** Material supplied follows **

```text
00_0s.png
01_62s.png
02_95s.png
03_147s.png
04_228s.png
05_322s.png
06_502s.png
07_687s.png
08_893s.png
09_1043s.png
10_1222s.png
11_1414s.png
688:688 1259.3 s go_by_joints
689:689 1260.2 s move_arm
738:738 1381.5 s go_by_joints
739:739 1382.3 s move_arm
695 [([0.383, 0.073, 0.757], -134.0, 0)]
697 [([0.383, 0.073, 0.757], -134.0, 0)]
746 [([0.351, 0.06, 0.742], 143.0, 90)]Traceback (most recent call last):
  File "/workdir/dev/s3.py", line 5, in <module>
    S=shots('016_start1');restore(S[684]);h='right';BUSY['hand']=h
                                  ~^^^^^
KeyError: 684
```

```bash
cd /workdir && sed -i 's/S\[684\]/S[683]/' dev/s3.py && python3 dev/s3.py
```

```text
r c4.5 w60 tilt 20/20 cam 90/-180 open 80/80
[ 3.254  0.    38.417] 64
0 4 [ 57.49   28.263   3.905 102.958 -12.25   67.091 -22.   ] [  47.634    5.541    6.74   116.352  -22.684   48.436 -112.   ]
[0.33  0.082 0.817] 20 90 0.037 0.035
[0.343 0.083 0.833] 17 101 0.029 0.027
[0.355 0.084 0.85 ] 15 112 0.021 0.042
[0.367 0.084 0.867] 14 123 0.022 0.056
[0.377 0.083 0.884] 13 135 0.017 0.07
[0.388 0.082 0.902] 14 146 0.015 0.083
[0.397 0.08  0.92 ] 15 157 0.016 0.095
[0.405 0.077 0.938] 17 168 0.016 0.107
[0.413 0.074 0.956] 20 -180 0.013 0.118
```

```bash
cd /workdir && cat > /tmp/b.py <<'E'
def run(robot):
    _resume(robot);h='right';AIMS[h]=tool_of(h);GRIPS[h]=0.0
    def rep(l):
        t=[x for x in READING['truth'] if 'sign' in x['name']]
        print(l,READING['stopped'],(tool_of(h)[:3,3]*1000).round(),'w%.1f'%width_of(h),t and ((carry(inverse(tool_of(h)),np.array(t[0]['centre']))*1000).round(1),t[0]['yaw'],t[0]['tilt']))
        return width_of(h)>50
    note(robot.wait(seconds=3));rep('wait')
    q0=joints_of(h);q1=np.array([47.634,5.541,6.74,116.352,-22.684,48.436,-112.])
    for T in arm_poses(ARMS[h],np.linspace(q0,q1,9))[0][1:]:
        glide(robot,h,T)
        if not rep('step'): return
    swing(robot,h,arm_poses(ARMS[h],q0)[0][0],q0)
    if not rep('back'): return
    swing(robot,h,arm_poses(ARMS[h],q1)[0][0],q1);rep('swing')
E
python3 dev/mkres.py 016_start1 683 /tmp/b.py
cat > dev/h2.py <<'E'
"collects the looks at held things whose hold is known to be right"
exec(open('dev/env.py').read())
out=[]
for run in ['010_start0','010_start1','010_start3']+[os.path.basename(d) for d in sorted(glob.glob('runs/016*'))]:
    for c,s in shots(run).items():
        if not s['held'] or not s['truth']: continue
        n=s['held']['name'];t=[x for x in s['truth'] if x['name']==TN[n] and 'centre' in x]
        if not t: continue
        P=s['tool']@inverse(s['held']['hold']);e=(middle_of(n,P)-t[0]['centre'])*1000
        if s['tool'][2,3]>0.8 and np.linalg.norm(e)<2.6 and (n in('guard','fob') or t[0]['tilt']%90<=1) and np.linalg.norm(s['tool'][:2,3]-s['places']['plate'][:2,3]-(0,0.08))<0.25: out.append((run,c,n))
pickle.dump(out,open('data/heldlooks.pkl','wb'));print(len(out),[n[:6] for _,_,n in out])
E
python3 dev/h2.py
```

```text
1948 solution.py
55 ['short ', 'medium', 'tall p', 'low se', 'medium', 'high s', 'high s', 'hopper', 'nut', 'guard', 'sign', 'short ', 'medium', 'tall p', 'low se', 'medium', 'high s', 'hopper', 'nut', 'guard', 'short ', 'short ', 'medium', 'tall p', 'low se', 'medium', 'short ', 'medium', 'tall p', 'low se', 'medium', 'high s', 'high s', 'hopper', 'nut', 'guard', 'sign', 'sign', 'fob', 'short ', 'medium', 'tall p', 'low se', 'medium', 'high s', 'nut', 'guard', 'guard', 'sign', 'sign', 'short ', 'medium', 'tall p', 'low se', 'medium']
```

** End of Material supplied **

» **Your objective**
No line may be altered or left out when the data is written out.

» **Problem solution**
```text
00_0s.png
01_62s.png
02_95s.png
03_147s.png
04_228s.png
05_322s.png
06_502s.png
07_687s.png
08_893s.png
09_1043s.png
10_1222s.png
11_1414s.png
688:688 1259.3 s go_by_joints
689:689 1260.2 s move_arm
738:738 1381.5 s go_by_joints
739:739 1382.3 s move_arm
695 [([0.383, 0.073, 0.757], -134.0, 0)]
697 [([0.383, 0.073, 0.757], -134.0, 0)]
746 [([0.351, 0.06, 0.742], 143.0, 90)]Traceback (most recent call last):
  File "/workdir/dev/s3.py", line 5, in <module>
    S=shots('016_start1');restore(S[684]);h='right';BUSY['hand']=h
                                  ~^^^^^
KeyError: 684
```

```bash
cd /workdir && sed -i 's/S\[684\]/S[683]/' dev/s3.py && python3 dev/s3.py
```

```text
r c4.5 w60 tilt 20/20 cam 90/-180 open 80/80
[ 3.254  0.    38.417] 64
0 4 [ 57.49   28.263   3.905 102.958 -12.25   67.091 -22.   ] [  47.634    5.541    6.74   116.352  -22.684   48.436 -112.   ]
[0.33  0.082 0.817] 20 90 0.037 0.035
[0.343 0.083 0.833] 17 101 0.029 0.027
[0.355 0.084 0.85 ] 15 112 0.021 0.042
[0.367 0.084 0.867] 14 123 0.022 0.056
[0.377 0.083 0.884] 13 135 0.017 0.07
[0.388 0.082 0.902] 14 146 0.015 0.083
[0.397 0.08  0.92 ] 15 157 0.016 0.095
[0.405 0.077 0.938] 17 168 0.016 0.107
[0.413 0.074 0.956] 20 -180 0.013 0.118
```

```bash
cd /workdir && cat > /tmp/b.py <<'E'
def run(robot):
    _resume(robot);h='right';AIMS[h]=tool_of(h);GRIPS[h]=0.0
    def rep(l):
        t=[x for x in READING['truth'] if 'sign' in x['name']]
        print(l,READING['stopped'],(tool_of(h)[:3,3]*1000).round(),'w%.1f'%width_of(h),t and ((carry(inverse(tool_of(h)),np.array(t[0]['centre']))*1000).round(1),t[0]['yaw'],t[0]['tilt']))
        return width_of(h)>50
    note(robot.wait(seconds=3));rep('wait')
    q0=joints_of(h);q1=np.array([47.634,5.541,6.74,116.352,-22.684,48.436,-112.])
    for T in arm_poses(ARMS[h],np.linspace(q0,q1,9))[0][1:]:
        glide(robot,h,T)
        if not rep('step'): return
    swing(robot,h,arm_poses(ARMS[h],q0)[0][0],q0)
    if not rep('back'): return
    swing(robot,h,arm_poses(ARMS[h],q1)[0][0],q1);rep('swing')
E
python3 dev/mkres.py 016_start1 683 /tmp/b.py
cat > dev/h2.py <<'E'
"collects the looks at held things whose hold is known to be right"
exec(open('dev/env.py').read())
out=[]
for run in ['010_start0','010_start1','010_start3']+[os.path.basename(d) for d in sorted(glob.glob('runs/016*'))]:
    for c,s in shots(run).items():
        if not s['held'] or not s['truth']: continue
        n=s['held']['name'];t=[x for x in s['truth'] if x['name']==TN[n] and 'centre' in x]
        if not t: continue
        P=s['tool']@inverse(s['held']['hold']);e=(middle_of(n,P)-t[0]['centre'])*1000
        if s['tool'][2,3]>0.8 and np.linalg.norm(e)<2.6 and (n in('guard','fob') or t[0]['tilt']%90<=1) and np.linalg.norm(s['tool'][:2,3]-s['places']['plate'][:2,3]-(0,0.08))<0.25: out.append((run,c,n))
pickle.dump(out,open('data/heldlooks.pkl','wb'));print(len(out),[n[:6] for _,_,n in out])
E
python3 dev/h2.py
```

```text
1948 solution.py
55 ['short ', 'medium', 'tall p', 'low se', 'medium', 'high s', 'high s', 'hopper', 'nut', 'guard', 'sign', 'short ', 'medium', 'tall p', 'low se', 'medium', 'high s', 'hopper', 'nut', 'guard', 'short ', 'short ', 'medium', 'tall p', 'low se', 'medium', 'short ', 'medium', 'tall p', 'low se', 'medium', 'high s', 'high s', 'hopper', 'nut', 'guard', 'sign', 'sign', 'fob', 'short ', 'medium', 'tall p', 'low se', 'medium', 'high s', 'nut', 'guard', 'guard', 'sign', 'sign', 'short ', 'medium', 'tall p', 'low se', 'medium']
```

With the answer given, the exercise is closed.